Some developers seem to have found that approach, for example:
gitgitgadget/git#450
gitgitgadget/git#428
gitgitgadget/git#415
However, doing so can "eat" the first CC, I myself ran into this problem in gitgitgadget/git#490
The problem is demonstrated by this test:
test("multiple CC's in one line", () => {
const multipleCCs = "Some Dev <dev@example.com>, Some Other Dev <other@example.com>, Another Dev <another@example.com>";
const encoded = PatchSeries.encodeSender(multipleCCs);
const expected = "\"Some Dev\" <dev@example.com>, Some Other Dev <other@example.com>, Another Dev <another@example.com>"
expect(encoded).toEqual(expected);
});
The results are (formatted for ease of reading)
"Some Dev <dev@example.com>, Some Other Dev" <other@example.com>,
Another Dev <another@example.com>
There, the first mail was quoted and therefore ignored. Also, it seems that neither GitGitGadget nor git format-patch expect multiple items in one go. It "worked" by coincidence.

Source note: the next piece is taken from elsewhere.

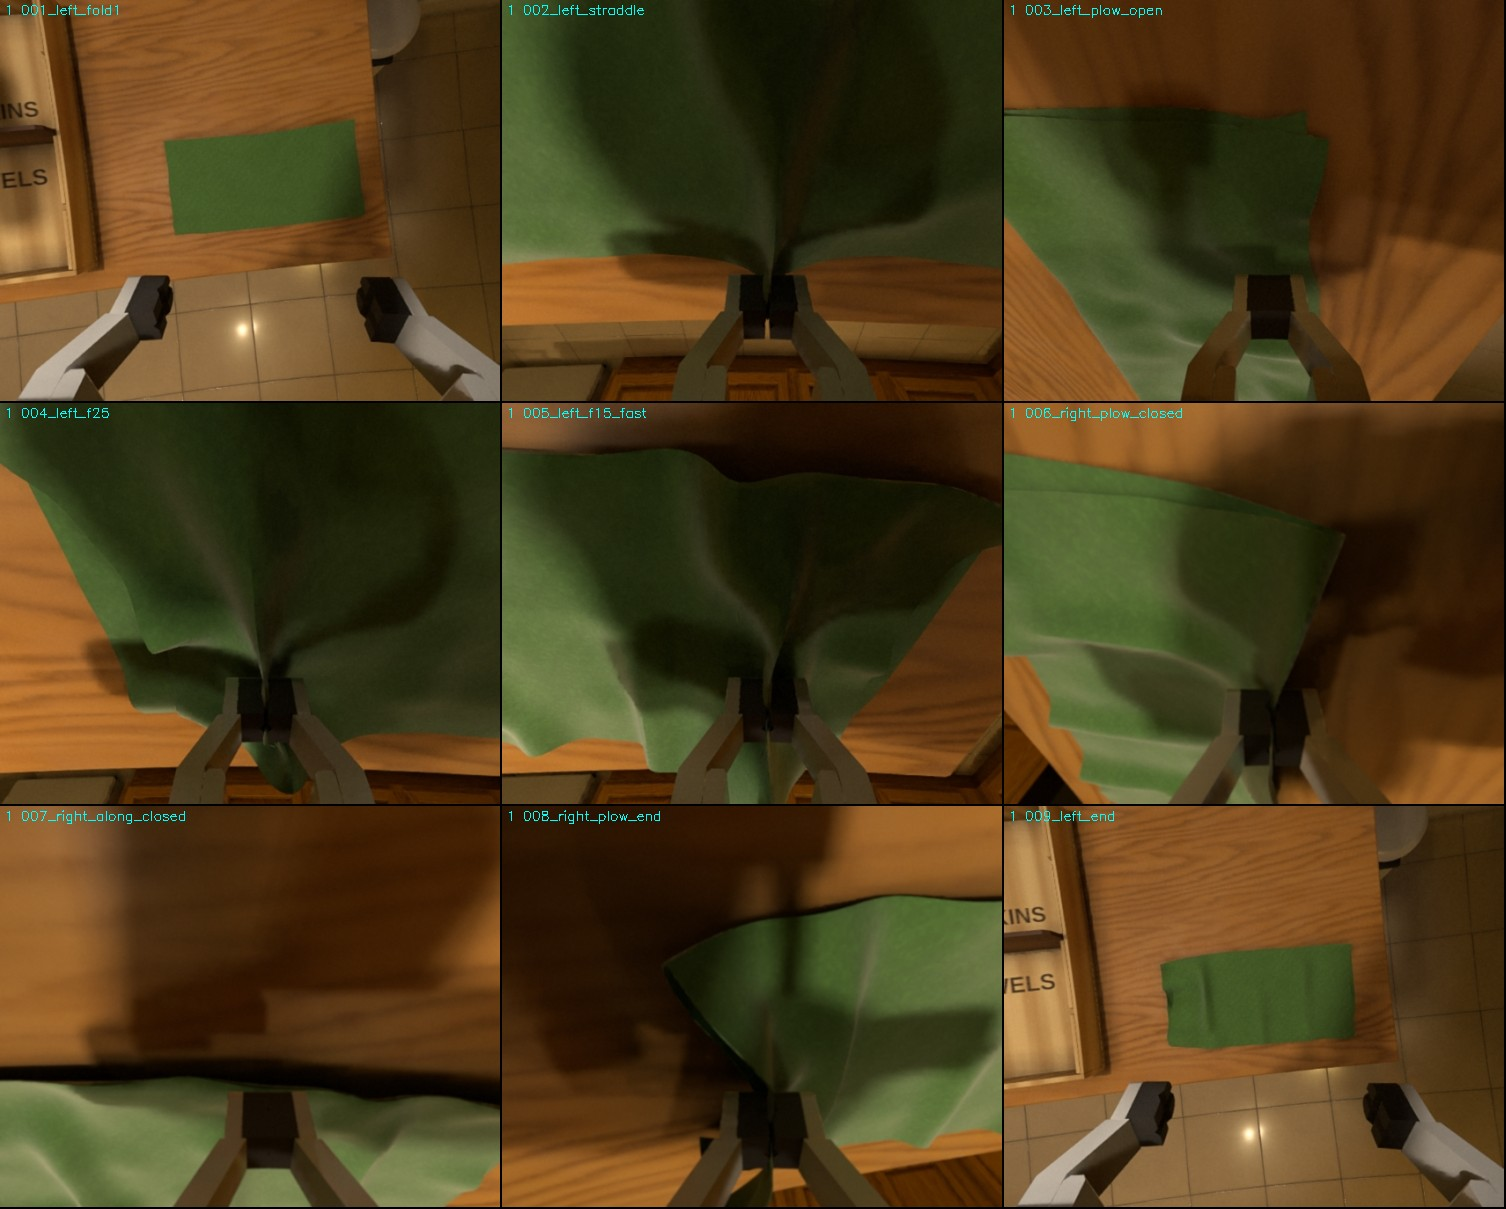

One solution is to split multi-email Cc: footer in parsePullRequestBody(), so that the rest of GitGitGadget works with expected single-mail items. Splitting could be non-trivial, though, because in worst case there could be some name with a comma like "Someone, the team leader" <teamlead@example.com>.
An alternative solution is to forbid using multiple emails in one Cc:, simply detecting multiple @ should be good enough.